Une fois rentré, Seb charge Max d’aller récupérer un sac déposé dans une vieille gare désaffectée. L’atmosphère comme perçue à travers les yeux du garçon, est exacerbée par cette période charnière entre l’enfance où l’on croit encore aux fantômes, et l’adolescence où l’on ferait tout par amour, puis vire à l’horreur : jeux avec les ombres, le surcadrage, dans un esprit presque voyeur pour surprendre le personnage et le spectateur. C’est le signe d’un basculement, le passage dans un autre monde : celui des problèmes d’adultes, du trafic de drogue dans lequel baigne Seb et que Max n’aurait jamais dû connaître. Dans un acte de désespoir face au comportement de Seb, Max balance le sac rempli de substances illicites dans un fleuve : il vient sans le savoir de précipiter son frère dans la haine des règlements de compte, avec ceci de déchirant qu’il voulait le protéger. 

Se met en place une rapide descente aux enfers, remplie de paradoxes narratifs forts : en tant que cadet, Max porte sur ses épaules de collégien le poids de l’aîné de la fratrie, qui est pour lui la valeur sacrée par excellence, au même titre que l’amitié. Il est fiable, et cette même fiabilité le pousse à rompre et trahir le lien qui l’unit au clan qu’il forme avec Tom et Vivian, les dénommés Trois fantastiques. Max est construit autour de dilemmes, qui le conduisent à agir contre ses valeurs, et à faire des choix cornéliens. 

L’histoire se clôt sur une apogée émotionnelle en reprenant l’image connue du fusil de Tchekhov (lorsqu’une arme est visible à l’écran, d’une quelconque manière, elle sera utilisée a posteriori) : on voit un revolver (un jouet) dont Max se sert pour s’amuser avec ses deux compères. Le pistolet est ensuite réinvesti dans une scène de laser game, qui rend la présence de l’objet plus concrète, par la mise en situation qu’implique le jeu ; il est présenté une troisième fois dans une séquence de vengeance concrète qui place en son centre le harcèlement scolaire.

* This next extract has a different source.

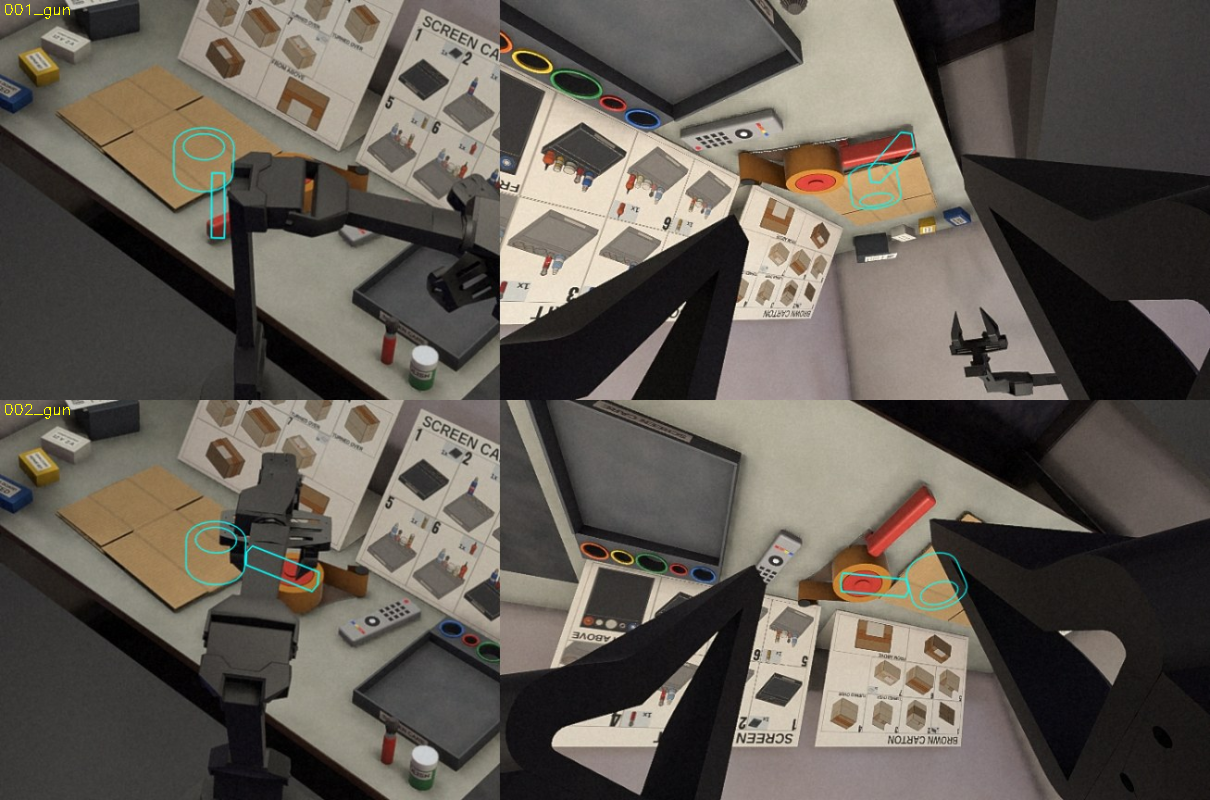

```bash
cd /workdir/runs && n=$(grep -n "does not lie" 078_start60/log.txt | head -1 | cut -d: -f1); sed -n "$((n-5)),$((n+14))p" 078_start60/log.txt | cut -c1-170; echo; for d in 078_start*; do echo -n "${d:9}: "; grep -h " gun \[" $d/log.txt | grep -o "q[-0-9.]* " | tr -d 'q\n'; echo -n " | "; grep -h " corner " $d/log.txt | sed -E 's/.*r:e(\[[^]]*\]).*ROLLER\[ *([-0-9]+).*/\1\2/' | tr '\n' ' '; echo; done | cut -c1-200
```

La connotation subtile attribuée à l’objet embrasse le procédé de gradation de l’intrigue qui aboutit, tout en crescendo, à un paroxysme, proposant par là une lecture du film comme une chanson triste : l’arme devient, au fur et à mesure de son utilisation, sérieuse, et traduit le basculement du temps de la candeur vers l’âpre réalité des adultes, contradictoire, faite de choix difficiles qui atteignent les enfants. A leur tour, et par effet de ricochets, ils doivent agir de manière bien plus grave que ce à quoi leur statut les disposait au départ.

De Michaël Dichter / Avec Diego Murgia, Emmanuelle Bercot, Raphaël Quenard / France / 1h35 / Sortie le 15 mai 2024.